Слышу обрывки шепотом произносимых фраз. Эти люди преодолели расстояние и потратили уйму времени лишь для того, чтобы спросить, мириться ли с сестрой, увольняться ли с работы, менять ли квартиру на другую, упоминать ли племянника в завещании… Вопросы, больше подходящие для визита к психологу или гадалке. Я еще раз убеждаюсь в том, что никто никого не любит. А старец? Любит ли он их? И за что ему их любить?

* * *

Наконец остаюсь в трапезной наедине с иноком. Сажусь на стул рядом с ним. Он, наверное по многолетней привычке, подставляет к моему лицу ухо, готовый принять тайную исповедь.

— А вы правда за всех приходящих переживаете? — громко говорю ему в ухо.

Старец выпрямляется, смотрит на меня, потом сгибается снова.

— Переживаю? — переспрашивает он тихо. — Естественно… Как же иначе? Совсем быть бесчувственным?

— Но вы ведь не можете помочь всем приходящим…

— Ну как помочь? — чуть громче говорит старец. — Материально? Не могу. А духовно могу. Наставить человека, чтобы он разобрался в своей ситуации. Может, человек считает себя несчастным, а у него никакой особой печали. На земле ведь нет абсолютного. Вот мы — христиане. В чем суть христианства? — старец делает паузу. — Ты понимаешь это?

— Я?

— Да. Ты понимаешь это?

— Наверное, по-своему понимаю, может быть, неправильно и не так, как понимаете вы…

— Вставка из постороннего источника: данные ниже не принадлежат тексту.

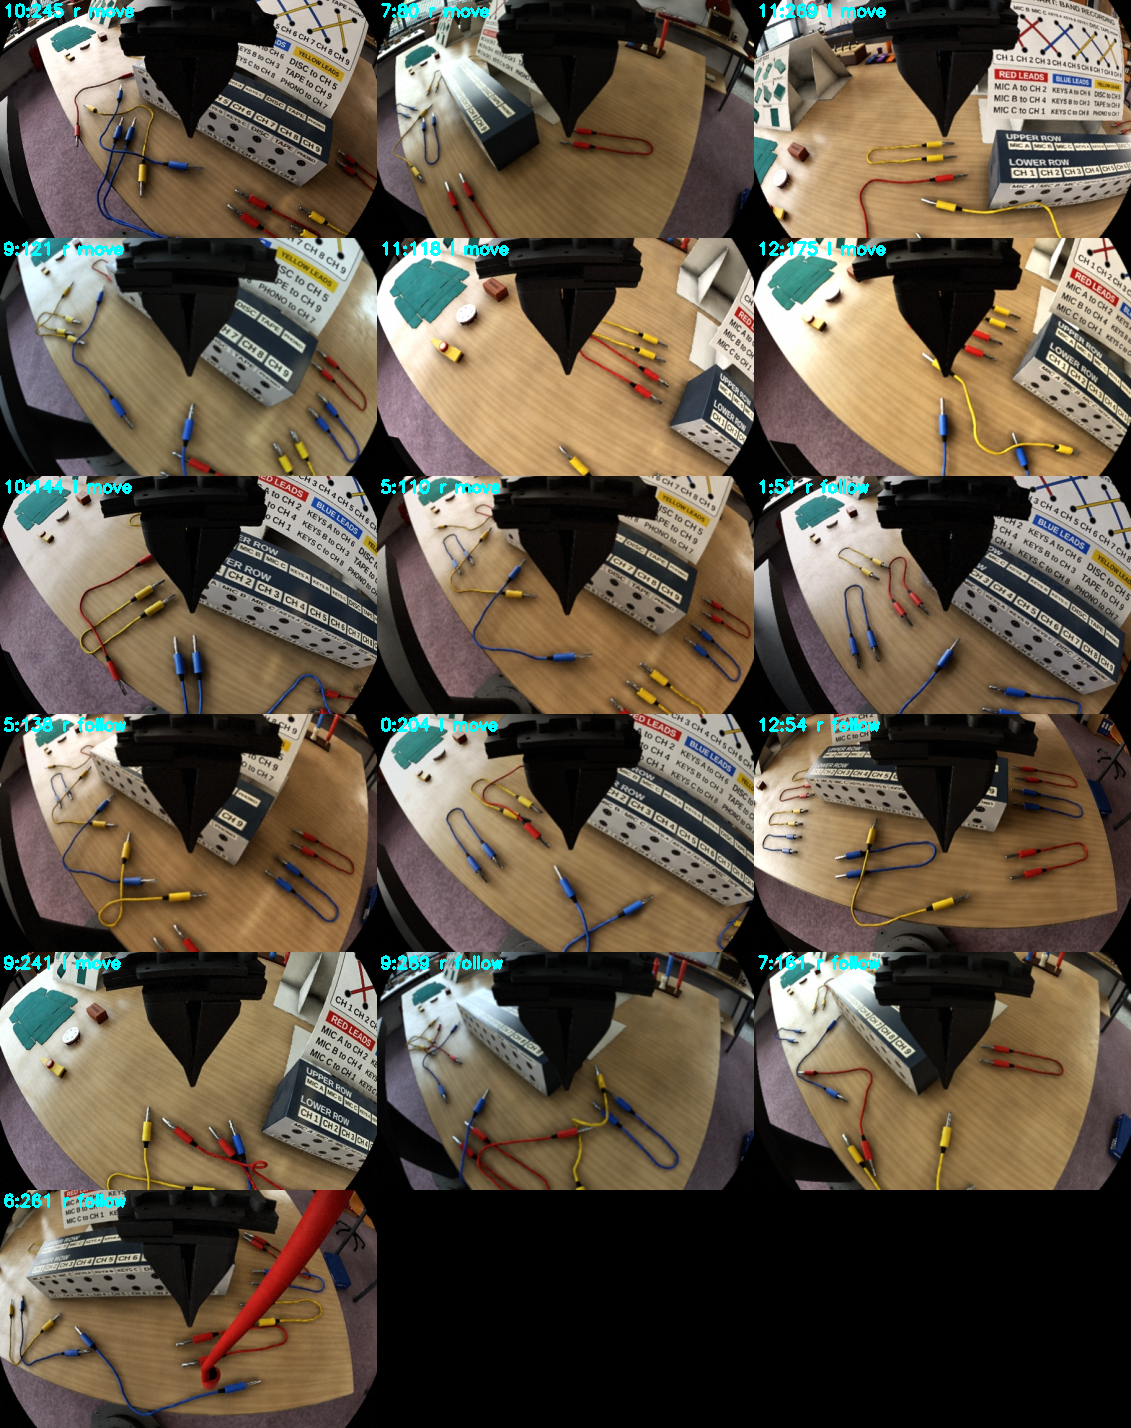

— Ну, говори, как понимаешь.

— Я думаю, что суть христианства, — громко говорю я и оглядываюсь по сторонам, но на меня смотрят только иконы, никого в трапезной нет, — я думаю, что она такая же, как и суть других религий, — говорю я смелее. — Сделать людей добрее… Помочь им любить! — последние слова я зачем-то кричу ему в ухо.

Старец отстраняется от меня и молчит. Его худое тело заваливается на колени, кажется, что под рясой уже мощи. Седая борода струится по ногам вниз.

— Ну, это не главное, — наконец говорит он.

— Как не главное? — громко удивляюсь я. — А что главное?

— В чем суть жизни — скажи? — спрашивает старец, но на этот раз я упорно молчу. — Суть жизни — приобрести вечность. Когда Бог создал человека, он был вечным. Христос… Для чего страдал Христос? Чтобы человеку дать возможность побеждать не только свои немощи, свои страсти, но и побеждать дьявола, который существует непременно. Признай, — говорит он, и я киваю головой, признавая. — Вот, скажи, например, может человек прожить десять минут без воздуха? — старец снова умолкает. Он делает много пауз, словно бережет слова, ведь его за дверью трапезной ждут десятки людей, и на всех слов может не хватить. — Крайняя есть нужда у нас в воздухе, да? Посади человека в камеру, пять минут — и человек умрет. Мы воздуха не признаем, потому что не видим его. И не щупаем. Но воздух — реальный. И ангелы с бесами реально существуют.